SQIL: Imitation Learning via Reinforcement Learning with Sparse Rewards

Anca Dragan · Siddharth Reddy · Sergey Levine


Abstract:

Learning to imitate expert behavior from demonstrations can be challenging, especially in environments with high-dimensional, continuous observations and unknown dynamics. Supervised learning methods based on behavioral cloning (BC) suffer from distribution shift: because the agent greedily imitates demonstrated actions, it can drift away from demonstrated states due to error accumulation. Recent methods based on reinforcement learning (RL), such as inverse RL and generative adversarial imitation learning (GAIL), overcome this issue by training an RL agent to match the demonstrations over a long horizon.
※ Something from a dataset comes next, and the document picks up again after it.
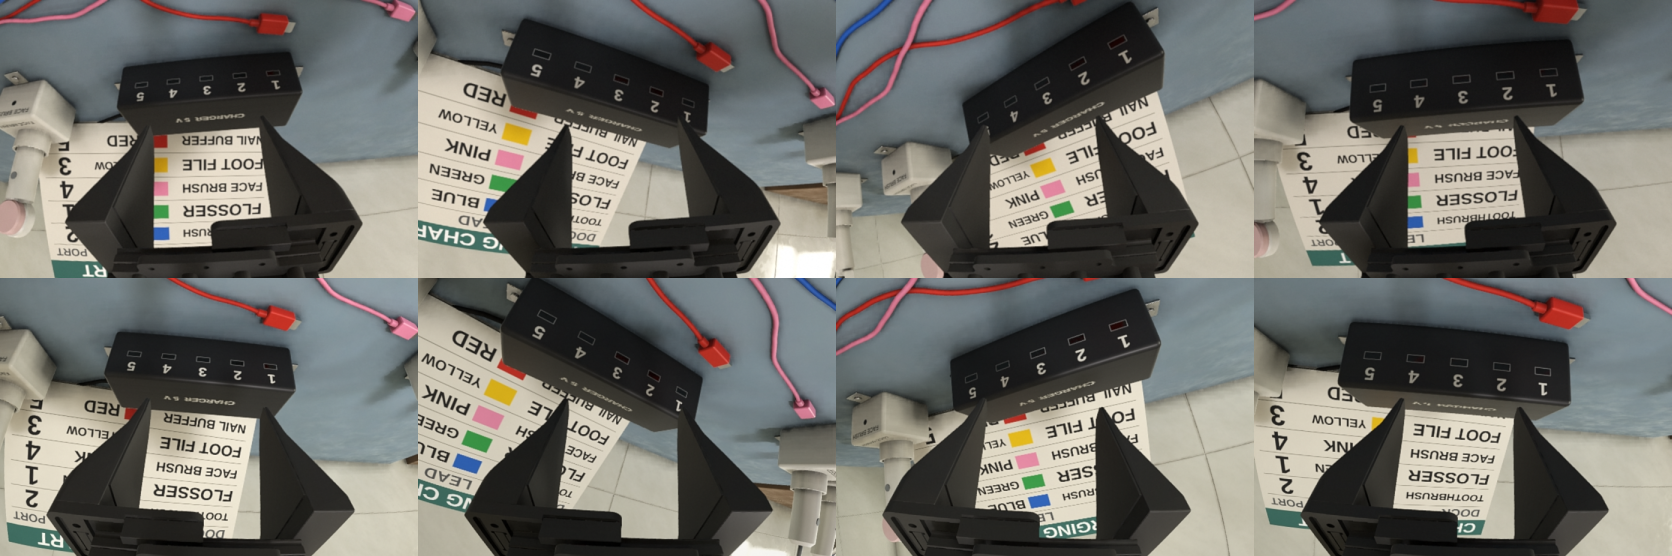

Since the true reward function for the task is unknown, these methods learn a reward function from the demonstrations, often using complex and brittle approximation techniques that involve adversarial training. We propose a simple alternative that still uses RL, but does not require learning a reward function. The key idea is to provide the agent with an incentive to match the demonstrations over a long horizon, by encouraging it to return to demonstrated states upon encountering new, out-of-distribution states. We accomplish this by giving the agent a constant reward of r=+1 for matching the demonstrated action in a demonstrated state, and a constant reward of r=0 for all other behavior. Our method, which we call soft Q imitation learning (SQIL), can be implemented with a handful of minor modifications to any standard Q-learning or off-policy actor-critic algorithm. Theoretically, we show that SQIL can be interpreted as a regularized variant of BC that uses a sparsity prior to encourage long-horizon imitation. Empirically, we show that SQIL outperforms BC and achieves competitive results compared to GAIL, on a variety of image-based and low-dimensional tasks in Box2D, Atari, and MuJoCo. This paper is a proof of concept that illustrates how a simple imitation method based on RL with constant rewards can be as effective as more complex methods that use learned rewards.